Дались ей эти шесть тысяч! Мгновенной чередой у меня проносятся в голове: гонщик в летящем через всю Францию автомобиле; кинотеатр «Художественный», рядом с ним церквушка на Новом Арбате; похожая церквушка в Медвежьегорске, до которой из Петербурга тоже, наверное, около шести тысяч…
Я выпиваю свой стакан и говорю Маринке:
— А тебе не припоминается… Ну, что ли, обратная картина: женщины за мужчинами проехали шесть тысяч верст? Притом проехали не в комфортабельных гоночных машинах по асфальтированному шоссе, а на перекладных, в санях да телегах, по снегу, по пыли, по грязи…
— Ты, Витя, говоришь какими-то загадками.
— Почему же? Я говорю об одном общеизвестном факте русской истории, Марина Влади. Было это лет сто пятьдесят назад…
— A-а, ты про жен декабристов!
— Да, я говорю про русских, — я выделил это слово, — женщин.
— Ну зачем же напирать-то! — Маринка даже немного отодвинулась от меня. — Разве национальность имеет какое-то значение.

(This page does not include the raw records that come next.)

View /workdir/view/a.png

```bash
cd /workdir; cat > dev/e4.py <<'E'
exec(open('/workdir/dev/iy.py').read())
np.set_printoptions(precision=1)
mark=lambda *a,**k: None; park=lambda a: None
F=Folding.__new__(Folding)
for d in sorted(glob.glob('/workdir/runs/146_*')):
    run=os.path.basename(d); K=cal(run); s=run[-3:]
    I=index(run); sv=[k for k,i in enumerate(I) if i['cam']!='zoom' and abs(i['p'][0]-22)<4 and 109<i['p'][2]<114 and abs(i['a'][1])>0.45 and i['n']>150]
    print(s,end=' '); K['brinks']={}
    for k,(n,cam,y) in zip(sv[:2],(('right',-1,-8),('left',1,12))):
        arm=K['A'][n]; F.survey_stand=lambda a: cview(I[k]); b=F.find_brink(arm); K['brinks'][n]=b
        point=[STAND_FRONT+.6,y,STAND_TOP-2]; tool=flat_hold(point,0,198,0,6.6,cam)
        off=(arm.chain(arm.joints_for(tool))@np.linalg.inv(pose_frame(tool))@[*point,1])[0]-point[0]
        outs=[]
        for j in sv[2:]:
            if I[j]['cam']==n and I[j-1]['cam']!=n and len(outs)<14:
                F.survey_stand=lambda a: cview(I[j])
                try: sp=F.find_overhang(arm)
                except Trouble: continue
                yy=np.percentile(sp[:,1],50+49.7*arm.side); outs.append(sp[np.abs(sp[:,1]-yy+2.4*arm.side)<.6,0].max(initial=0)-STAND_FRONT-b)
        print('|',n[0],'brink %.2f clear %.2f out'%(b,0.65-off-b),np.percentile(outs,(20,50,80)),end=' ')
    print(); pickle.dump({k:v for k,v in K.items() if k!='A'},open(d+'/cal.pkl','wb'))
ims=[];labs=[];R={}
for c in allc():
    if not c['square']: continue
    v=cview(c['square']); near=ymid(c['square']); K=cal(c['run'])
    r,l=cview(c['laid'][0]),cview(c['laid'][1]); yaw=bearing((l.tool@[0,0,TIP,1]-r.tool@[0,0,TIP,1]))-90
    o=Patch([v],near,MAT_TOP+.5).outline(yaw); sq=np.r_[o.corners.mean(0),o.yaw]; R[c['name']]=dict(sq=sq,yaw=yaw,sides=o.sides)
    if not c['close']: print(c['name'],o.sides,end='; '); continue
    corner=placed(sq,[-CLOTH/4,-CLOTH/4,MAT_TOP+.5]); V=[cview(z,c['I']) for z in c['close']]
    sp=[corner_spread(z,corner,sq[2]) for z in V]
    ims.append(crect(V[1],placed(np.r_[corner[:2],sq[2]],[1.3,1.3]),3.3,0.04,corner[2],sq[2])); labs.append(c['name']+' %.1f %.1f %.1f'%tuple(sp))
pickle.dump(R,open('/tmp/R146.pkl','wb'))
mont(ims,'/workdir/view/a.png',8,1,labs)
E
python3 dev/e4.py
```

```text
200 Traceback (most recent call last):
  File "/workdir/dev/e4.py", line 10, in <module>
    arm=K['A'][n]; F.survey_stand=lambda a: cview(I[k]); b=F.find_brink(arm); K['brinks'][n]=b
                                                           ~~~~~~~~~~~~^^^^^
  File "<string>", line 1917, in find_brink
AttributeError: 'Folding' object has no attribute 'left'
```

— Не знаю, но когда Некрасов писал об этих женщинах, то свою поэму, как ты помнишь, почему-то назвал не просто «Женщины», а «Русские женщины». Для него, как видишь, это имело значение!
— Неинтересная поэма, — с присущей ей логичностью сказала Маринка и даже губы этак пренебрежительно скривила. — Малохудожественная.
Захотелось сказать в ответ что-то резкое, грубое, ругательное, может, даже ударить по искривленным губам, и на какую-то секунду мне стало не по себе от такого нелепого, впервые явившегося желания.
— Ну, конечно, какой интерес могут представлять для современного да еще и утонченного читателя переживания женщин, едущих за своими мужьями из блистательного Петербурга в каторжную Сибирь?! Едущих не на год, не на два, на всю жизнь. К тому же один сплошной текст и никаких тебе нюансов, никакого подтекста… Ну да мы сейчас не о поэме. Мы — о русских женщинах. И вот, как ты считаешь: есть такое понятие «русская девушка», «русская женщина»? Или и его тоже надо считать безнадежно устаревшим?!
— Тебя, Витя, словно подменили. В последнее время с тобой разговаривать стало невозможно: все вопросы, вопросы…
Маринка явно хитрит. Сказать нечего, вот и поэма неинтересная, и разговаривать невозможно.
— А может, ты все же ответишь, — настаиваю я, хотя и понимаю, что настаивать глупо, ни к чему.
— Да что отвечать-то. Ведь это когда-а было!
— Чем не ответ! Было и прошло, и нечего об этом поминать. Автомобилист, едущий через всю Францию, чтобы обнять любимую, — это тебя потрясло. А женщины, едущие через всю Россию, чтобы разделить тяжкую участь своих мужей, — это малоинтересно.